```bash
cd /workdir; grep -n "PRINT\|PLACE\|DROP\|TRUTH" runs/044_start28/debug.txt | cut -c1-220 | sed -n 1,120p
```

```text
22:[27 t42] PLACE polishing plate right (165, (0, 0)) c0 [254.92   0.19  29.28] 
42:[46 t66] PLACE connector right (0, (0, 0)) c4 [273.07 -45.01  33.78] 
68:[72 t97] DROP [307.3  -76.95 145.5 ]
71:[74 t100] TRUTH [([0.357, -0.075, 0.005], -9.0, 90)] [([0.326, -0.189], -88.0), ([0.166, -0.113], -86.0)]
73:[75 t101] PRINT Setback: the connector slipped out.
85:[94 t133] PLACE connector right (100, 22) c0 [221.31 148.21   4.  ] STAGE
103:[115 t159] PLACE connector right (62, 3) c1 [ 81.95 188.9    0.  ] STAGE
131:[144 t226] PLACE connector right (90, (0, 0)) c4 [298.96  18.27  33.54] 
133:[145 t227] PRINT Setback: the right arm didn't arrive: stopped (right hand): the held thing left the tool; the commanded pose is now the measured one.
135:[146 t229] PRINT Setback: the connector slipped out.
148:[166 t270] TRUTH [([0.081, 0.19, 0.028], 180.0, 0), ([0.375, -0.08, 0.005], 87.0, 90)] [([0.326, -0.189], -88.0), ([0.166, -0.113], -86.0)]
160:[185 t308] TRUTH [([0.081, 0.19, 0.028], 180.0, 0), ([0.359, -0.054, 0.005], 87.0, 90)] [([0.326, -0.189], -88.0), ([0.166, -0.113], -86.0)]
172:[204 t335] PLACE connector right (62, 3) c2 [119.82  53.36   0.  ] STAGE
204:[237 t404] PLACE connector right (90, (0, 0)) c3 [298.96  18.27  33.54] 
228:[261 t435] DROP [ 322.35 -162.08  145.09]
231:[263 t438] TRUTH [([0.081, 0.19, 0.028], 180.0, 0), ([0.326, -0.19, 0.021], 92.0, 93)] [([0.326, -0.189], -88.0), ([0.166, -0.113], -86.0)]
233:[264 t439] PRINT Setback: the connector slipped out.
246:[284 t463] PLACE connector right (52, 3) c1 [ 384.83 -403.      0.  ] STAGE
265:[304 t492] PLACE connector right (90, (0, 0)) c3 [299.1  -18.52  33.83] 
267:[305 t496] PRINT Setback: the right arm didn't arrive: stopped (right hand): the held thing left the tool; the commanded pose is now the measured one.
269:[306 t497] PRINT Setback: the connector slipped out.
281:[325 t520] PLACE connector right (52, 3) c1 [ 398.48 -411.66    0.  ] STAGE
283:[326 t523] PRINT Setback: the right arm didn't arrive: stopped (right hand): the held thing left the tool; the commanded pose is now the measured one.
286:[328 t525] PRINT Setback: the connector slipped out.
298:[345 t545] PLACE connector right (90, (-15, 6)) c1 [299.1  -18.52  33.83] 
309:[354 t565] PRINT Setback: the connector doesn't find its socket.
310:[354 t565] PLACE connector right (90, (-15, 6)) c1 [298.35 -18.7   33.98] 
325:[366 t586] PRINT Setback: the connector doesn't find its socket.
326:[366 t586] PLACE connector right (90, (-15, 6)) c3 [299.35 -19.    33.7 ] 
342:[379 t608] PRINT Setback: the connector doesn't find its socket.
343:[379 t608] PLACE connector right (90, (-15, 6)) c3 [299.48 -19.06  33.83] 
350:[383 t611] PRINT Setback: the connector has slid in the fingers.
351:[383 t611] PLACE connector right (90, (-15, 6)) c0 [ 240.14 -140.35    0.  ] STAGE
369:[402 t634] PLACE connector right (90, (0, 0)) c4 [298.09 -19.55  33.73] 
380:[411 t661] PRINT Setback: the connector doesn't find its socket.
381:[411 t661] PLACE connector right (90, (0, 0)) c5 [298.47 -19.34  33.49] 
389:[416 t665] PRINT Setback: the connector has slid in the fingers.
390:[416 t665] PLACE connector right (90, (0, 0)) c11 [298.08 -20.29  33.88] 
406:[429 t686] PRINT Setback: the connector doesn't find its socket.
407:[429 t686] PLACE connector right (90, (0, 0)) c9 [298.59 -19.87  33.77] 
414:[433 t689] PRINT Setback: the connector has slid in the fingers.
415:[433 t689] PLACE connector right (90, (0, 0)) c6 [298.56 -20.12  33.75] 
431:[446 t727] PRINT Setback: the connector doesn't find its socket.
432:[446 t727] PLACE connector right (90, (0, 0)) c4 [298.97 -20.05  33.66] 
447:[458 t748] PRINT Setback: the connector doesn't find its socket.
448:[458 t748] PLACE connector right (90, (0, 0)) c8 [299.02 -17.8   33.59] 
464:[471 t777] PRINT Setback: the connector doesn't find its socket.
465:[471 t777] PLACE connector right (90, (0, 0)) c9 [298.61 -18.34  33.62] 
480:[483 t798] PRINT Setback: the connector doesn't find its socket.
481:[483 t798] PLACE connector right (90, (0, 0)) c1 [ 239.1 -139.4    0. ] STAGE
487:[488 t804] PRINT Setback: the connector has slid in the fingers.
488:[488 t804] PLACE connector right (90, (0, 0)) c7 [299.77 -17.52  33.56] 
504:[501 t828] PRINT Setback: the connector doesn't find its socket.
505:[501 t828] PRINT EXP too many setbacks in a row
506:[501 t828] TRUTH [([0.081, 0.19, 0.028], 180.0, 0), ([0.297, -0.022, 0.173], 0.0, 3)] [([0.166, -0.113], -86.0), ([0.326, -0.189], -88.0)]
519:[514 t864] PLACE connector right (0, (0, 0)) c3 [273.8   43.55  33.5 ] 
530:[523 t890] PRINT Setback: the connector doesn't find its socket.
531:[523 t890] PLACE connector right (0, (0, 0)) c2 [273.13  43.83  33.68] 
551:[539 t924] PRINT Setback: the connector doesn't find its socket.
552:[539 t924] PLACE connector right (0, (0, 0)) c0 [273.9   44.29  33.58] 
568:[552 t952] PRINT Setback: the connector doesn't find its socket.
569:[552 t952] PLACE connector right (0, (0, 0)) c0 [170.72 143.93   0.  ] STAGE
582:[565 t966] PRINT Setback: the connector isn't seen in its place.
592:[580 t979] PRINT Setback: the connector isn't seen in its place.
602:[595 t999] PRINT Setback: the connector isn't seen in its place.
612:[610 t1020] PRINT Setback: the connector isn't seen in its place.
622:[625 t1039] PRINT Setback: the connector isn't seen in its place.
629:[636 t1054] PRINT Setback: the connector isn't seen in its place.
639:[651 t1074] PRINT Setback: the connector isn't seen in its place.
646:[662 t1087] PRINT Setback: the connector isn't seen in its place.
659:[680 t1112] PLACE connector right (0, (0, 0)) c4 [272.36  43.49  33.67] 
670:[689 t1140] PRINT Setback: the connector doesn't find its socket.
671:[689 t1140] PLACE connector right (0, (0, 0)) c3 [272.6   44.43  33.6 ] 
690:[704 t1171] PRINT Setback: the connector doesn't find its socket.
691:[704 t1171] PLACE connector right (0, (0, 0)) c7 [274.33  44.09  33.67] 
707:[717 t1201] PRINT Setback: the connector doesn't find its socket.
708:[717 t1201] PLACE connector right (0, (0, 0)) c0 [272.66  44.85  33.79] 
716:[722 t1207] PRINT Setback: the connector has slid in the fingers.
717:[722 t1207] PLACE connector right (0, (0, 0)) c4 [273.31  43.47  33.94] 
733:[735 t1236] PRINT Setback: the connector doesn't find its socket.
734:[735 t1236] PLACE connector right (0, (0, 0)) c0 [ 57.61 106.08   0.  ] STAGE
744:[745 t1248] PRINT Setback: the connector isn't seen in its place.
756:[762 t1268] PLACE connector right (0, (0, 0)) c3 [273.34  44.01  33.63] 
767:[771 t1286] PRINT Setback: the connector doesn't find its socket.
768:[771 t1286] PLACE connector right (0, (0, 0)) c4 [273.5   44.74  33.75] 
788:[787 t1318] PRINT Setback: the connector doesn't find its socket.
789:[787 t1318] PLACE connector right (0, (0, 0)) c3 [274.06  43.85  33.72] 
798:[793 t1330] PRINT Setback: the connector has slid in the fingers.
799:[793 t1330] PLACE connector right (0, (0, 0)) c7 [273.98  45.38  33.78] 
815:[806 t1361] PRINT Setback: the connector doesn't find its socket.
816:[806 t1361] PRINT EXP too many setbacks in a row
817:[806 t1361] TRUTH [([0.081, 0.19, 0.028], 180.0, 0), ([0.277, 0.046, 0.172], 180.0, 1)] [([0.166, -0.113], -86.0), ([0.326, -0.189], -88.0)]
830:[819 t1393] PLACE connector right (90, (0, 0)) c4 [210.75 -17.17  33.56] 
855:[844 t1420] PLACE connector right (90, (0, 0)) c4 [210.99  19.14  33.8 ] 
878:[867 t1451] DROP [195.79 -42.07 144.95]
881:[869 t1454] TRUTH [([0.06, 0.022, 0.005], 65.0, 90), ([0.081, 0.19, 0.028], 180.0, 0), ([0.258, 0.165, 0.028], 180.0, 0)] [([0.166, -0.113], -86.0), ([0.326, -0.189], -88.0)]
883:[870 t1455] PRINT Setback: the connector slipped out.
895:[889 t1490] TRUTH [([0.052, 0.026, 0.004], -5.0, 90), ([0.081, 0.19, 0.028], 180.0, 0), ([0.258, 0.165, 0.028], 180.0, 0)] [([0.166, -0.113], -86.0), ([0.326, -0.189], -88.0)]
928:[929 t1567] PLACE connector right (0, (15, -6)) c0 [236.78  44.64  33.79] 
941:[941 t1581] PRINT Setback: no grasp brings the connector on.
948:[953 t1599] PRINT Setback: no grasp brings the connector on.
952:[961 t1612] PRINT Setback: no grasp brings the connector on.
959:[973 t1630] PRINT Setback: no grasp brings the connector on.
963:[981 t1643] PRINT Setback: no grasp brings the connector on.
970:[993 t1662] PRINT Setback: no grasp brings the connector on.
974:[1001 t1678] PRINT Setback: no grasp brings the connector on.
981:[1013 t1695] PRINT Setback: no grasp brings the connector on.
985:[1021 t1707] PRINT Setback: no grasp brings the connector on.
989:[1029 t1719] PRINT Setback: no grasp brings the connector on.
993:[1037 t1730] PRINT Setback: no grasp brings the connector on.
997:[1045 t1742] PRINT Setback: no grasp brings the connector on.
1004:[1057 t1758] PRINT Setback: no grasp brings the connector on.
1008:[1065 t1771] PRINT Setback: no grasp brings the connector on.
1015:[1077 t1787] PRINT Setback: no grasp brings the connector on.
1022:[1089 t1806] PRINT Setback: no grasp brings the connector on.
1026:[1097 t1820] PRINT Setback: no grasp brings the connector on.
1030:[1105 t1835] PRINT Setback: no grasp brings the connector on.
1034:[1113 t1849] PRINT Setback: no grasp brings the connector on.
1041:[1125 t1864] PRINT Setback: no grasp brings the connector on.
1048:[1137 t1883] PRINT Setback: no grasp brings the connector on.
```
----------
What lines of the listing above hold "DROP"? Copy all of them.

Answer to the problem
cd /workdir; grep -n "PRINT\|PLACE\|DROP\|TRUTH" runs/044_start28/debug.txt | cut -c1-220 | sed -n 1,120p
68:[72 t97] DROP [307.3  -76.95 145.5 ]
228:[261 t435] DROP [ 322.35 -162.08  145.09]
878:[867 t1451] DROP [195.79 -42.07 144.95]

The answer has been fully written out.